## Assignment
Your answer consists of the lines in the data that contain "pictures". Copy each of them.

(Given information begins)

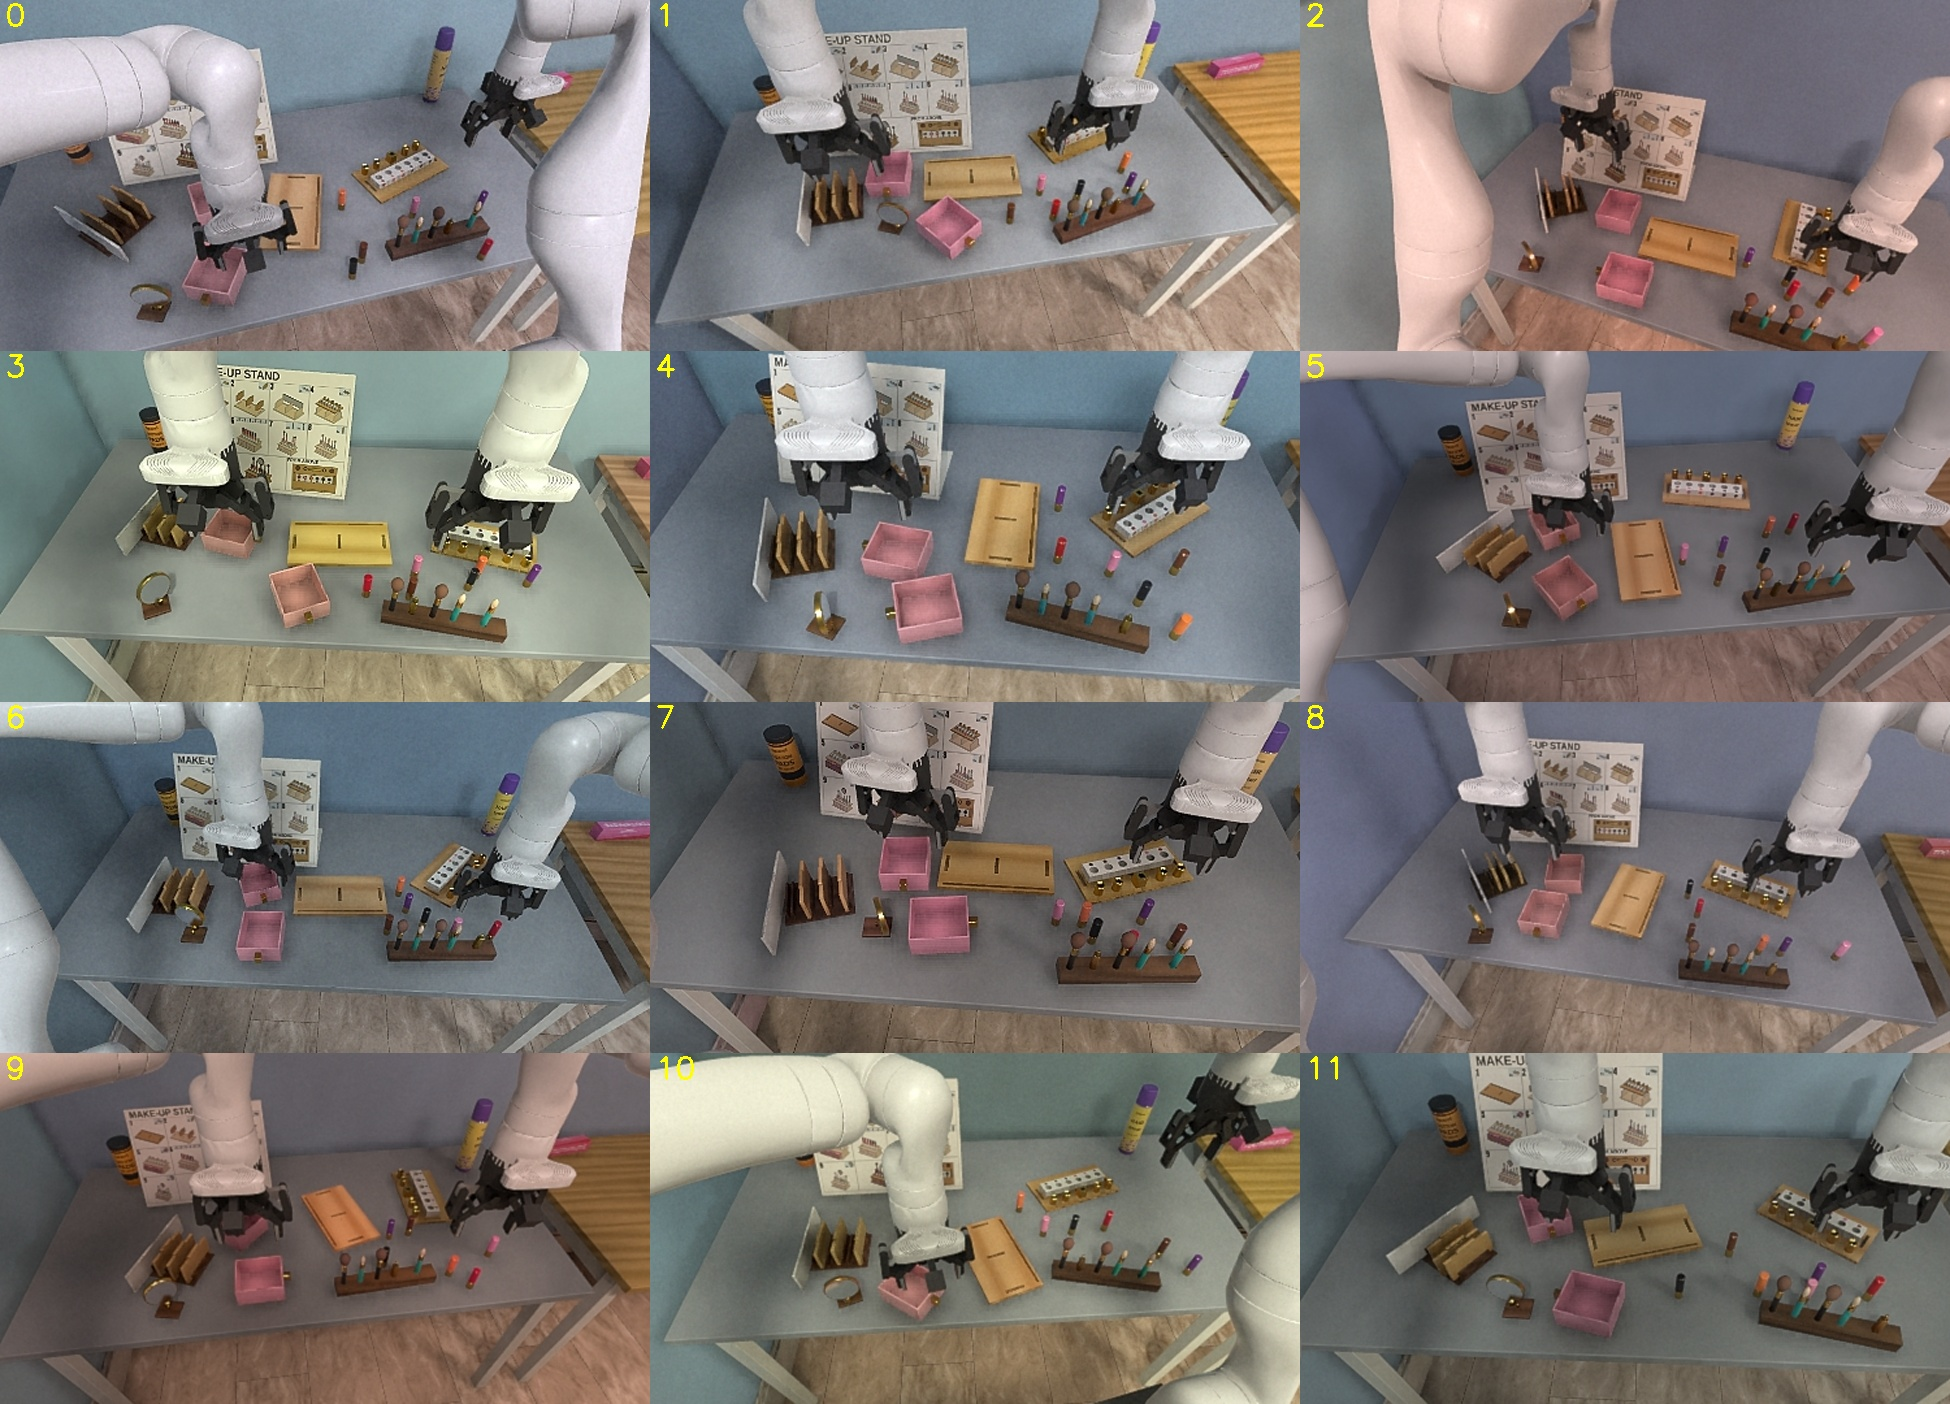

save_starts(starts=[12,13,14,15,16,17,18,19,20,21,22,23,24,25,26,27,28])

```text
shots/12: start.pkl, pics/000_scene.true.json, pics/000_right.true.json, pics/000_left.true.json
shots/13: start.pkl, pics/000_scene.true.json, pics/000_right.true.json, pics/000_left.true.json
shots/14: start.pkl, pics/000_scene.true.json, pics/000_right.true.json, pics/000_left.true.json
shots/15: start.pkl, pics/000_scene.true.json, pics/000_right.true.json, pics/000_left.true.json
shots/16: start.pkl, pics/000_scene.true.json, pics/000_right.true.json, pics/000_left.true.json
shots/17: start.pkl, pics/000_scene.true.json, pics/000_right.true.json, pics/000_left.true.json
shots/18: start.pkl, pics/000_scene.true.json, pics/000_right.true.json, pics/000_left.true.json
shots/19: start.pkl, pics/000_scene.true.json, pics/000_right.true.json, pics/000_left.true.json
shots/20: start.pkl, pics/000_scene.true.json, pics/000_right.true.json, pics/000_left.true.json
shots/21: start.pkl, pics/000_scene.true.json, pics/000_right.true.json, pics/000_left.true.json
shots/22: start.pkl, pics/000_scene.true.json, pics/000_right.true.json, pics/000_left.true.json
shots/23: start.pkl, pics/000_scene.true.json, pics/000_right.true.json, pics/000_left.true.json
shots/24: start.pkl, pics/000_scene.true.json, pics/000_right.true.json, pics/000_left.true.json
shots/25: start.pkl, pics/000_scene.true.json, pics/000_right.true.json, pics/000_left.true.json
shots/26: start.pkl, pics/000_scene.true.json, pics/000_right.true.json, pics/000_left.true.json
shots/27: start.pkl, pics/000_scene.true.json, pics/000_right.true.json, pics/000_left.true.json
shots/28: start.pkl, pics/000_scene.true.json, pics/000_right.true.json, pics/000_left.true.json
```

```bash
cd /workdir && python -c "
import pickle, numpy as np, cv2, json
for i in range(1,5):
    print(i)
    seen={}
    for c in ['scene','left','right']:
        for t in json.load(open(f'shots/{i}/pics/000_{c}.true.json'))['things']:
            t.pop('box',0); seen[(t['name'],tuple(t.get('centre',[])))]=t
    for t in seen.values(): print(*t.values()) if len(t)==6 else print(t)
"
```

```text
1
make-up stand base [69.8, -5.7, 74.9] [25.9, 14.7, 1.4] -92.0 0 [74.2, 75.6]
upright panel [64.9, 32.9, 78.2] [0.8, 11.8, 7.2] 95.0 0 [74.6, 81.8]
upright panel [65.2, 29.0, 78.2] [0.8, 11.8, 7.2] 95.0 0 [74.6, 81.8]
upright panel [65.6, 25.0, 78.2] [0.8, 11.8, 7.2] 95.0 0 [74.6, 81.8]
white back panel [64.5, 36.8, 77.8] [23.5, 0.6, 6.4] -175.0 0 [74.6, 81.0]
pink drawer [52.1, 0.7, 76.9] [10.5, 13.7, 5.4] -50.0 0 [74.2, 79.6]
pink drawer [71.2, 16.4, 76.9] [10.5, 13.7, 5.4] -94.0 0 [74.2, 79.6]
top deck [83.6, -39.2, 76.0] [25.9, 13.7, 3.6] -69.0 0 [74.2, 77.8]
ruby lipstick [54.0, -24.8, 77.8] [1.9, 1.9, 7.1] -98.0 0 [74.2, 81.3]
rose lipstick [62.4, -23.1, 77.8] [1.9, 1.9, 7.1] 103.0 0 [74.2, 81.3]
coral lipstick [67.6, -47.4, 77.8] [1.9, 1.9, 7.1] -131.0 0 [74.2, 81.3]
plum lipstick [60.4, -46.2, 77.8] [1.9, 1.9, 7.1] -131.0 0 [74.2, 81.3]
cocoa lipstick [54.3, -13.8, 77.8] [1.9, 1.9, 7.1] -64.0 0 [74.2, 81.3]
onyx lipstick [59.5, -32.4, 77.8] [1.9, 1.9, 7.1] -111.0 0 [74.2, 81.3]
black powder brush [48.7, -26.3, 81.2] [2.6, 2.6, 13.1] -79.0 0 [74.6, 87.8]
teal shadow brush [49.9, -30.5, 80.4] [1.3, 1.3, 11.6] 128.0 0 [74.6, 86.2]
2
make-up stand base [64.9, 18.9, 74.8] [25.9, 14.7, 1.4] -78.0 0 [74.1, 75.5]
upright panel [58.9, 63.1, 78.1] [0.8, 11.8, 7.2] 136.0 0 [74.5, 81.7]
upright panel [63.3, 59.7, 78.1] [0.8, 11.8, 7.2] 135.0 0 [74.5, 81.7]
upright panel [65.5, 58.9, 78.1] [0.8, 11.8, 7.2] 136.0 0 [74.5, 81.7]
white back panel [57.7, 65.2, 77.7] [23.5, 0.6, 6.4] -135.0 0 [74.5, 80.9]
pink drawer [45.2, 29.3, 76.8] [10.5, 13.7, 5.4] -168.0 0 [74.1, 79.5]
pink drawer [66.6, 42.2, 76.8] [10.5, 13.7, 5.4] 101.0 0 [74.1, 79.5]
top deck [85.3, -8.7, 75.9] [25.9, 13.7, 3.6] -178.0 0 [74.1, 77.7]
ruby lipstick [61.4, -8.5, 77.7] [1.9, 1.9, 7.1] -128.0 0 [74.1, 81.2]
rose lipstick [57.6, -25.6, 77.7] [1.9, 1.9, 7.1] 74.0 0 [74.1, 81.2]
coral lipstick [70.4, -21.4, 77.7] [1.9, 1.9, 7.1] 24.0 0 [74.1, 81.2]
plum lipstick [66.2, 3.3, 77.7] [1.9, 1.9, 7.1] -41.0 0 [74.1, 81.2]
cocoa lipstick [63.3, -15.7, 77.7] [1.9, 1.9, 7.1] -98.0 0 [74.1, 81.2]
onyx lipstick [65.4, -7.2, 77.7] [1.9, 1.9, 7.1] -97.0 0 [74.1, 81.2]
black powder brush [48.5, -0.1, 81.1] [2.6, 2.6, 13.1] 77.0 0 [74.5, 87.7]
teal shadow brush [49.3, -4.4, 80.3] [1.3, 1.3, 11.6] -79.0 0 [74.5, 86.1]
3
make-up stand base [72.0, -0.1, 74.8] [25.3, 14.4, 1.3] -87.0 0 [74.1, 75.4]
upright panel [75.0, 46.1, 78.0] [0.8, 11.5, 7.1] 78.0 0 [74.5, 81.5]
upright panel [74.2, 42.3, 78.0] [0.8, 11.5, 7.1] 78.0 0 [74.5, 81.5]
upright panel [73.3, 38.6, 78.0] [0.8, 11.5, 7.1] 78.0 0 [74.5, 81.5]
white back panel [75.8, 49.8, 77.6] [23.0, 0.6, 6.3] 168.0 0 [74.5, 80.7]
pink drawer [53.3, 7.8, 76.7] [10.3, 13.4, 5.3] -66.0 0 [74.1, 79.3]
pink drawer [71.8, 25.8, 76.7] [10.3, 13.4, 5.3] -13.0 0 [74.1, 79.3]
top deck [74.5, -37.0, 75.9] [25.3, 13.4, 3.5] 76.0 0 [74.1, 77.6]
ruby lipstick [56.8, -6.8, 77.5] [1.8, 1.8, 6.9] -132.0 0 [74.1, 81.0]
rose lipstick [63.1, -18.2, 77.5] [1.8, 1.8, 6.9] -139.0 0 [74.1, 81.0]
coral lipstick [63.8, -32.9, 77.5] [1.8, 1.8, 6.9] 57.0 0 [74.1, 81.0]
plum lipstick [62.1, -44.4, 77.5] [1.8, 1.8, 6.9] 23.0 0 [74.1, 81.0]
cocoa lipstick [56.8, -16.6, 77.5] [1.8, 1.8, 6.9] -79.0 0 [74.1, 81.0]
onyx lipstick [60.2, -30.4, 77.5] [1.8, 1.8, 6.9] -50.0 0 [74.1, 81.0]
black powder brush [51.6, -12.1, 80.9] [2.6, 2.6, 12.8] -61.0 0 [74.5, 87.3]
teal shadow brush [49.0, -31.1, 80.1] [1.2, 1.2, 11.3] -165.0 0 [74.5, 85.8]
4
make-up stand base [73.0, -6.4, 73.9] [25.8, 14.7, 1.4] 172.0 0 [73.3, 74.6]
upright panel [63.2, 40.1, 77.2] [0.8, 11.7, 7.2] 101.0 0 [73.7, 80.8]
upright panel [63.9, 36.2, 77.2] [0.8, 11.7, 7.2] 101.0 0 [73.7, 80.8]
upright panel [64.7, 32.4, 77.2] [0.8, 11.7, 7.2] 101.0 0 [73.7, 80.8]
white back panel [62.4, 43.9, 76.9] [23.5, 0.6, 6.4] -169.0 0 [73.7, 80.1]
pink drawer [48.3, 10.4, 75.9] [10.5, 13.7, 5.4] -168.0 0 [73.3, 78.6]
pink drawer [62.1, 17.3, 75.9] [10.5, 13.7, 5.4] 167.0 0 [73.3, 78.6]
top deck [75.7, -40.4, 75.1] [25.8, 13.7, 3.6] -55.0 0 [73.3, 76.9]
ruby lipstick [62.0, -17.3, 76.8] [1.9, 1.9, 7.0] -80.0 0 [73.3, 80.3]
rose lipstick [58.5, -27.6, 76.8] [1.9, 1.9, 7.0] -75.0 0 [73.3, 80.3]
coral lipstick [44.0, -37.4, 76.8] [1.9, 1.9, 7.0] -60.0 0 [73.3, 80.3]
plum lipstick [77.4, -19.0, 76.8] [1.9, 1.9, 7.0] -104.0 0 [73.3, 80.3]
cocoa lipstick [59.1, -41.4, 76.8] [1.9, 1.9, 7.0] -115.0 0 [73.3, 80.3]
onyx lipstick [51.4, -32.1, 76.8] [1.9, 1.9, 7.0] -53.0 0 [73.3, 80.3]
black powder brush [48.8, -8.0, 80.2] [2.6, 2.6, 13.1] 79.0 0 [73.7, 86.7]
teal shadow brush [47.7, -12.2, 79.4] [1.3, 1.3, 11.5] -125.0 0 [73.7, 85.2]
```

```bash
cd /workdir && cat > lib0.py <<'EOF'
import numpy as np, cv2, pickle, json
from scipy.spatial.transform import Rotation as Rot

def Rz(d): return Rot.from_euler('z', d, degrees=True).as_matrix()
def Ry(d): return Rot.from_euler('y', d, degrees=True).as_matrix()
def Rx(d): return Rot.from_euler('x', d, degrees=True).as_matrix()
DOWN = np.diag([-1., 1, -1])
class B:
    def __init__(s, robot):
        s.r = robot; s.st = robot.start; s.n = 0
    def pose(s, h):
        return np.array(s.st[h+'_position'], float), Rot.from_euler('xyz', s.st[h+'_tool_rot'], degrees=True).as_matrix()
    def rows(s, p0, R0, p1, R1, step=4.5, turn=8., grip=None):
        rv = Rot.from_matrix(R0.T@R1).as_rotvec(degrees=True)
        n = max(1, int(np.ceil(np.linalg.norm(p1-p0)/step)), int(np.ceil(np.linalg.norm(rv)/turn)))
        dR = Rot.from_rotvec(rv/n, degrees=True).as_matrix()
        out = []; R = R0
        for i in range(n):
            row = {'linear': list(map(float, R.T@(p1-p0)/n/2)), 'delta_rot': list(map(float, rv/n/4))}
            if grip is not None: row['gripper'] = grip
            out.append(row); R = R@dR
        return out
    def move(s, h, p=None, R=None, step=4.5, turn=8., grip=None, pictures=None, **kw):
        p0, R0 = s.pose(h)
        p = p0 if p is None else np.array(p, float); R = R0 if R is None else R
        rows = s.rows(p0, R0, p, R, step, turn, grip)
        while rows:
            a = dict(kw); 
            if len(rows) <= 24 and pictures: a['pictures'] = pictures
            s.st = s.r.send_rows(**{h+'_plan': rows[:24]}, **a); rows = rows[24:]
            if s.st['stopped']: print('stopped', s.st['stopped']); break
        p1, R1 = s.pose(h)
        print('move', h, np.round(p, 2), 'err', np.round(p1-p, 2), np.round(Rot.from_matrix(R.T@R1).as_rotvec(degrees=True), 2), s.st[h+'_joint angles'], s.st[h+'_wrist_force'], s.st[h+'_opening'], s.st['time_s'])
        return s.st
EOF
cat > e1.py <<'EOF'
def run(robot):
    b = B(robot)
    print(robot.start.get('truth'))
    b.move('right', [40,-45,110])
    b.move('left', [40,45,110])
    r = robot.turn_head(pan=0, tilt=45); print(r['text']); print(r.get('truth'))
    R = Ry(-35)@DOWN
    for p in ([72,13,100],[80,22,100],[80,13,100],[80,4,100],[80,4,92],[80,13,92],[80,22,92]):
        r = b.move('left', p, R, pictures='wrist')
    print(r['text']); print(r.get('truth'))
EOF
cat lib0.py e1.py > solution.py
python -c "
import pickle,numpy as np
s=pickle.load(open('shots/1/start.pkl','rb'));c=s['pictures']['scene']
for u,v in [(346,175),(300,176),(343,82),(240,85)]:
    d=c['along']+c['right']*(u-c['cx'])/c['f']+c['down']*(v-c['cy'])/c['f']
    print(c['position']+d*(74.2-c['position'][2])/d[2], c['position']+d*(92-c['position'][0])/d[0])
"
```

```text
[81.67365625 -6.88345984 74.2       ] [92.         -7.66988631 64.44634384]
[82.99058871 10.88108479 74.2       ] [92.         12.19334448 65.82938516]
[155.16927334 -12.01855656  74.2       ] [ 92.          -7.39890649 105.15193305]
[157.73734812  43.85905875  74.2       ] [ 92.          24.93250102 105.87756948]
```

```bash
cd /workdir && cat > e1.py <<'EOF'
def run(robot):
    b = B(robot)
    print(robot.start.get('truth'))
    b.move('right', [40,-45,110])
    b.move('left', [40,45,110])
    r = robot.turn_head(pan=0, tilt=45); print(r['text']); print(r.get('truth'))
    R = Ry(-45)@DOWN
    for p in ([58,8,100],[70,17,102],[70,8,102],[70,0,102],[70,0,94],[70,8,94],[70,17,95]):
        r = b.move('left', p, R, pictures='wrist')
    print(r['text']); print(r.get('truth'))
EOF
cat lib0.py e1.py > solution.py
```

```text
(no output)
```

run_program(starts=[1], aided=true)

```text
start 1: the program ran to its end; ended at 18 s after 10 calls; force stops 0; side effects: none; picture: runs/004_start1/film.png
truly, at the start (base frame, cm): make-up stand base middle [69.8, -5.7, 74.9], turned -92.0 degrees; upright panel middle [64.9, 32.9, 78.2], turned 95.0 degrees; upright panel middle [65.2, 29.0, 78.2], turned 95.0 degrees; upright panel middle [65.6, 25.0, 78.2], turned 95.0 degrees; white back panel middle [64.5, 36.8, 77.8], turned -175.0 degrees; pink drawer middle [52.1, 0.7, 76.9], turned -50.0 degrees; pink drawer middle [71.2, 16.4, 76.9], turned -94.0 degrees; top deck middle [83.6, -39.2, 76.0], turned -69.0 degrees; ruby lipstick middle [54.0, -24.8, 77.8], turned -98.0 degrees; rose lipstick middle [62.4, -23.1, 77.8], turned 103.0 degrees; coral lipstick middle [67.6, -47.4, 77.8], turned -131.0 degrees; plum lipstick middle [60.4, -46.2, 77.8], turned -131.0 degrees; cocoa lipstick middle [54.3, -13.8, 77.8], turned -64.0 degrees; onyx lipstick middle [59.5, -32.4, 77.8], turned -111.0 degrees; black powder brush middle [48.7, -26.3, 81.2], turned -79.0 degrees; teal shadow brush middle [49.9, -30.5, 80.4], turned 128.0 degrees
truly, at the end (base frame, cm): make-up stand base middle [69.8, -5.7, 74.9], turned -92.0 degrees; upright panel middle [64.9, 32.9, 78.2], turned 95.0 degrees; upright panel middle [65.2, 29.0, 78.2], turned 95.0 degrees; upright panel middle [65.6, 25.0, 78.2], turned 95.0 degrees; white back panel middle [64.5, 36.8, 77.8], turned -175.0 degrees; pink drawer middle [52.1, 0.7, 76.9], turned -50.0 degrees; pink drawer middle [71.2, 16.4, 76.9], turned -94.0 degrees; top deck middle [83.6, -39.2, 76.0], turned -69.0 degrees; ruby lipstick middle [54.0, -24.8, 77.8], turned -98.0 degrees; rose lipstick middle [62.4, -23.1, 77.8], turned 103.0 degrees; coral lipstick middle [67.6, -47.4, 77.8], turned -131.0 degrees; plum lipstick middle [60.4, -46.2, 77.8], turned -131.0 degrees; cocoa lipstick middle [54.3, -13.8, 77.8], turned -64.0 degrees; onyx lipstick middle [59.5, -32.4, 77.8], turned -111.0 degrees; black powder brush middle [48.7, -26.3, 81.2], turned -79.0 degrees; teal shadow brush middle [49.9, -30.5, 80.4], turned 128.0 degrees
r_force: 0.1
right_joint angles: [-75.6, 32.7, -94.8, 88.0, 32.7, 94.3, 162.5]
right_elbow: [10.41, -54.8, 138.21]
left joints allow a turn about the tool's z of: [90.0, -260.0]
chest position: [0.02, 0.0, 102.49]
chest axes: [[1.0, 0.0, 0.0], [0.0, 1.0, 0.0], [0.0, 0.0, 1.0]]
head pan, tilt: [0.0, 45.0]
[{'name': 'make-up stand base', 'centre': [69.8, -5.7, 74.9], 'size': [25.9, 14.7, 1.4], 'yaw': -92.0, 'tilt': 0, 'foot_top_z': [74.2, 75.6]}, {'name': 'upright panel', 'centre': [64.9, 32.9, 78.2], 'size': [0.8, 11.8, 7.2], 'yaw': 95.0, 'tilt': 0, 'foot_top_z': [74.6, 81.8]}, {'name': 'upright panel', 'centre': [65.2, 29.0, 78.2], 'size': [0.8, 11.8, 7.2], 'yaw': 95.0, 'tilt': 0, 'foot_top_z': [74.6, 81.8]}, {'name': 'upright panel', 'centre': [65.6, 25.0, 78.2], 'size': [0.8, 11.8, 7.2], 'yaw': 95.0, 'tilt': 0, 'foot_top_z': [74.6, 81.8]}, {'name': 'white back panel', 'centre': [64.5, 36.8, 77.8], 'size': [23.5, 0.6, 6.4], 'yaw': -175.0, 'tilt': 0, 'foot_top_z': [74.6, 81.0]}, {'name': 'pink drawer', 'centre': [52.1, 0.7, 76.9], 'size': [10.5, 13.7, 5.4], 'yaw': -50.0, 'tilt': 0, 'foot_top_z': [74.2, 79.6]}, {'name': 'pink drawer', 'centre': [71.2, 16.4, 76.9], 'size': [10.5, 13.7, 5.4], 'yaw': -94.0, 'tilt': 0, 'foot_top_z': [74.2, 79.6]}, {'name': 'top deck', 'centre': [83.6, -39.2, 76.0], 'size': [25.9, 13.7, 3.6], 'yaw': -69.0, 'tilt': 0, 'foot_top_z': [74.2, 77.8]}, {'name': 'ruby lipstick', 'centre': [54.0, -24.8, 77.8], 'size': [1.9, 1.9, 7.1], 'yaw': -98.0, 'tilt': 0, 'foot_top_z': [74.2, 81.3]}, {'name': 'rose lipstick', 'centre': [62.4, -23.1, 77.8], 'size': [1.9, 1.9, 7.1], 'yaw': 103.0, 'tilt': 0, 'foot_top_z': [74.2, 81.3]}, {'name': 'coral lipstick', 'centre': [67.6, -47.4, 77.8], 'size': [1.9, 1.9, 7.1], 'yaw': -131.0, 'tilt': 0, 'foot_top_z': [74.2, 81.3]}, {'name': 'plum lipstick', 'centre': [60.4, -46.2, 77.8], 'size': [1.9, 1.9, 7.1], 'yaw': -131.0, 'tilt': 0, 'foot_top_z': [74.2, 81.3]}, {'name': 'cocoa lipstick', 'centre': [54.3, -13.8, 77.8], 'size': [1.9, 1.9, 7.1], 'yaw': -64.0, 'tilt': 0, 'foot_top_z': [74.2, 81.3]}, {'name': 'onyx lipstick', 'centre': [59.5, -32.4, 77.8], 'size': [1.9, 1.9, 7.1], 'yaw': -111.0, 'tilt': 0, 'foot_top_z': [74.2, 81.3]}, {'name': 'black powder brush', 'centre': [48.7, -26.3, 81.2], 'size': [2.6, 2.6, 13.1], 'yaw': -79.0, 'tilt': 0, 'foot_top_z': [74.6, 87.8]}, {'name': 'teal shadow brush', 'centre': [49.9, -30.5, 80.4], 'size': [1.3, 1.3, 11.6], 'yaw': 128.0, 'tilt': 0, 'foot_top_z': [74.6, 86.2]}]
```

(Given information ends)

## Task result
    def move(s, h, p=None, R=None, step=4.5, turn=8., grip=None, pictures=None, **kw):
            if len(rows) <= 24 and pictures: a['pictures'] = pictures
        r = b.move('left', p, R, pictures='wrist')
s=pickle.load(open('shots/1/start.pkl','rb'));c=s['pictures']['scene']
        r = b.move('left', p, R, pictures='wrist')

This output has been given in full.